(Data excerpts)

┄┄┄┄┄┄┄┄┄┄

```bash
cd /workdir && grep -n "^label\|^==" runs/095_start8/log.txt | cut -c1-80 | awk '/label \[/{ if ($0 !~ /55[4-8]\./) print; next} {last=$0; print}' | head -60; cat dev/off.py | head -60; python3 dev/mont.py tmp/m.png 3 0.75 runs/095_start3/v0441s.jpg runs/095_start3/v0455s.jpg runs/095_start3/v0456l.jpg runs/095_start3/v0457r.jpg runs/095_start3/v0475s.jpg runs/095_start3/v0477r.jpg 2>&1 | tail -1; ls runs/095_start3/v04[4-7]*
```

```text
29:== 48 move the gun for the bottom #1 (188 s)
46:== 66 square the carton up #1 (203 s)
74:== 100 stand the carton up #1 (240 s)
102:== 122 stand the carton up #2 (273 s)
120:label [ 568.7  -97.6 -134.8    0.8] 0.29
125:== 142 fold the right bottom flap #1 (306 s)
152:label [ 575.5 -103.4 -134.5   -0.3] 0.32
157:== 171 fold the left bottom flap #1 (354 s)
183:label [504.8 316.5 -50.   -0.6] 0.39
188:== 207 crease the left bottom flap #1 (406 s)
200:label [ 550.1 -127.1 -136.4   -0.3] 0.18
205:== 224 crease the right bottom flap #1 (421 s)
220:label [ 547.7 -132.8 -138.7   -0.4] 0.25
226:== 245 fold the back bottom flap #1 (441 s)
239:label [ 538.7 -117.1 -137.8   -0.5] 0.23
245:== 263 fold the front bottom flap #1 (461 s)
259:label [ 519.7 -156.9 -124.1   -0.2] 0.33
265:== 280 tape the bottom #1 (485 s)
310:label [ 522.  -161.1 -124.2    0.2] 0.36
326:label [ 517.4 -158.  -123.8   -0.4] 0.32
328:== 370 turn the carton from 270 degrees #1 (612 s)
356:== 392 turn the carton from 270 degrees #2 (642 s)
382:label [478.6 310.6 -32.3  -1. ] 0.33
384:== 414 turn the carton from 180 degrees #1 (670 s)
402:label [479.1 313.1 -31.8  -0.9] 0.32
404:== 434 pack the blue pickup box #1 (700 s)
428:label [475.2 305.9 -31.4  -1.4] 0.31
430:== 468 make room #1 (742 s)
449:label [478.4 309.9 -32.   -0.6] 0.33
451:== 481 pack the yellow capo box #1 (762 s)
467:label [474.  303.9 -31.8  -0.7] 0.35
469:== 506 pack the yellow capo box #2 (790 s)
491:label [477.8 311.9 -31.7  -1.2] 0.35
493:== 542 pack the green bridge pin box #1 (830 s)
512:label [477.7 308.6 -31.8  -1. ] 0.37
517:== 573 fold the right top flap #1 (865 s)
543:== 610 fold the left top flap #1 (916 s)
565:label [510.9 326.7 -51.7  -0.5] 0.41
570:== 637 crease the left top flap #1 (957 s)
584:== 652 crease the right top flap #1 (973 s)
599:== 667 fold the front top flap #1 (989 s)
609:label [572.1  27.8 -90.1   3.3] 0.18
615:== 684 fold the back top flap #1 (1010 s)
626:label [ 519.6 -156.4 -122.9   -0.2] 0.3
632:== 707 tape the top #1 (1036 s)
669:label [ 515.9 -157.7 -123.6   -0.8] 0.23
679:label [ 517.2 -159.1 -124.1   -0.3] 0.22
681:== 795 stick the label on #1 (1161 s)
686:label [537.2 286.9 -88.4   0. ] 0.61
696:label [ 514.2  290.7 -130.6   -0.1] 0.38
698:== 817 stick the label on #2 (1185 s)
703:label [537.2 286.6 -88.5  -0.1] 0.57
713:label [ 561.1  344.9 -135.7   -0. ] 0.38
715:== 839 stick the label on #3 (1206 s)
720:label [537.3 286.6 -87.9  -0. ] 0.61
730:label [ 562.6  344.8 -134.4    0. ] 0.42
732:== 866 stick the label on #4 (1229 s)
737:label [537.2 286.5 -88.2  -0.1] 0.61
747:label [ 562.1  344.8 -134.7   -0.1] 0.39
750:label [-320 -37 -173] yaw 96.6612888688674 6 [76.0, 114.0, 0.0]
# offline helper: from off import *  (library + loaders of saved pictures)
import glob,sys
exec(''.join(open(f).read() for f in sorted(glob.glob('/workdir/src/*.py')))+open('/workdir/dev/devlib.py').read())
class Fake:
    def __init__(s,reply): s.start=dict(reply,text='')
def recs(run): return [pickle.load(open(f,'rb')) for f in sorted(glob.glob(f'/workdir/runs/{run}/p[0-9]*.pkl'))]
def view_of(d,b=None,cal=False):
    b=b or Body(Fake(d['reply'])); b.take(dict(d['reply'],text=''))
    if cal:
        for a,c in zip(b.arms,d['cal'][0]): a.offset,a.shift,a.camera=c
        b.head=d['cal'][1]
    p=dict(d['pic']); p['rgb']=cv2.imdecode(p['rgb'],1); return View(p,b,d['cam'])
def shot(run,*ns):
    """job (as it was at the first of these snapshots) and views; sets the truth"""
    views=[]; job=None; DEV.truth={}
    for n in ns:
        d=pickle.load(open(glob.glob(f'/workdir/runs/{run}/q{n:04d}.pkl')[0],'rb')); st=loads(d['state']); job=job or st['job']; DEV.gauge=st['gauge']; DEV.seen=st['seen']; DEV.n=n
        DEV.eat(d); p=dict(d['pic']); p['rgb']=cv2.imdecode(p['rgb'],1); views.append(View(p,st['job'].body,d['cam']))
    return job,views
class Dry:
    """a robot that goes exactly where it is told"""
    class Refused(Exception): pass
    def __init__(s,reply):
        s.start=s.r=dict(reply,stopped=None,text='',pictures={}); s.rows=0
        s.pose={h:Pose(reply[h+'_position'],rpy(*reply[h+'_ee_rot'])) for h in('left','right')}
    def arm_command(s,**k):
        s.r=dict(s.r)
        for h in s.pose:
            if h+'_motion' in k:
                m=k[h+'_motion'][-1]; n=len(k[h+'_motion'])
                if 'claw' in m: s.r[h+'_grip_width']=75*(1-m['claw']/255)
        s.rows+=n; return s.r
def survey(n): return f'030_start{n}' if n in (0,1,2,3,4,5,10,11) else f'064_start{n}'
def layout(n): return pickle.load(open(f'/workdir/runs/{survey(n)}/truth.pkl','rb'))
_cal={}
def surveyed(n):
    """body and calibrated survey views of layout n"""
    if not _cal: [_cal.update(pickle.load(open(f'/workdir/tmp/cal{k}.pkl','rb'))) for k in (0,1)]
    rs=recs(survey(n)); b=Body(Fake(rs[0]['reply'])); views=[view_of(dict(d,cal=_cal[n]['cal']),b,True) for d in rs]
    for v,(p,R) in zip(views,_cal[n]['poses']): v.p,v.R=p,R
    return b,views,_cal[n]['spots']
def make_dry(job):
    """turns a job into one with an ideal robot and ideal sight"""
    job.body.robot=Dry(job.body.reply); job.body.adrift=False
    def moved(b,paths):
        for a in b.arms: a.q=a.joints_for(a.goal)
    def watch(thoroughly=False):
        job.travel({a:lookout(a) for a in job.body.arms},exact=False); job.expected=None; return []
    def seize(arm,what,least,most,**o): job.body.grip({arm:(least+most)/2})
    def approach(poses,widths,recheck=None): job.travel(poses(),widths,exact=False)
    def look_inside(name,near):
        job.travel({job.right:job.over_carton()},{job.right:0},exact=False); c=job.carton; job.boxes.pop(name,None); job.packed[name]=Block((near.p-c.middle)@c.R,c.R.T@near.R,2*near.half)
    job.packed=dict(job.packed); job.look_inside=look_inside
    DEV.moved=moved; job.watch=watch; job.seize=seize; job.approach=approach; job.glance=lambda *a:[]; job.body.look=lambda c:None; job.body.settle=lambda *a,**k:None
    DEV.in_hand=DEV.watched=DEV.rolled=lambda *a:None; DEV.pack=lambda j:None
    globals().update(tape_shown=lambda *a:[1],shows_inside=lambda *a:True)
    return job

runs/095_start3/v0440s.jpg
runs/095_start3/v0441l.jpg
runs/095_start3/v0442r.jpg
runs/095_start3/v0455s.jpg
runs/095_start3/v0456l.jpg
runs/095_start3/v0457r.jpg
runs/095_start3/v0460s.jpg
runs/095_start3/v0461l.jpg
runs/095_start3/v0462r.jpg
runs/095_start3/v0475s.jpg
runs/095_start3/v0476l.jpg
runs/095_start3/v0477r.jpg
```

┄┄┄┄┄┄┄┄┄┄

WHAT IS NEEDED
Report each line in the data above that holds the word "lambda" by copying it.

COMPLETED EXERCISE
    DEV.moved=moved; job.watch=watch; job.seize=seize; job.approach=approach; job.glance=lambda *a:[]; job.body.look=lambda c:None; job.body.settle=lambda *a,**k:None
    DEV.in_hand=DEV.watched=DEV.rolled=lambda *a:None; DEV.pack=lambda j:None
    globals().update(tape_shown=lambda *a:[1],shows_inside=lambda *a:True)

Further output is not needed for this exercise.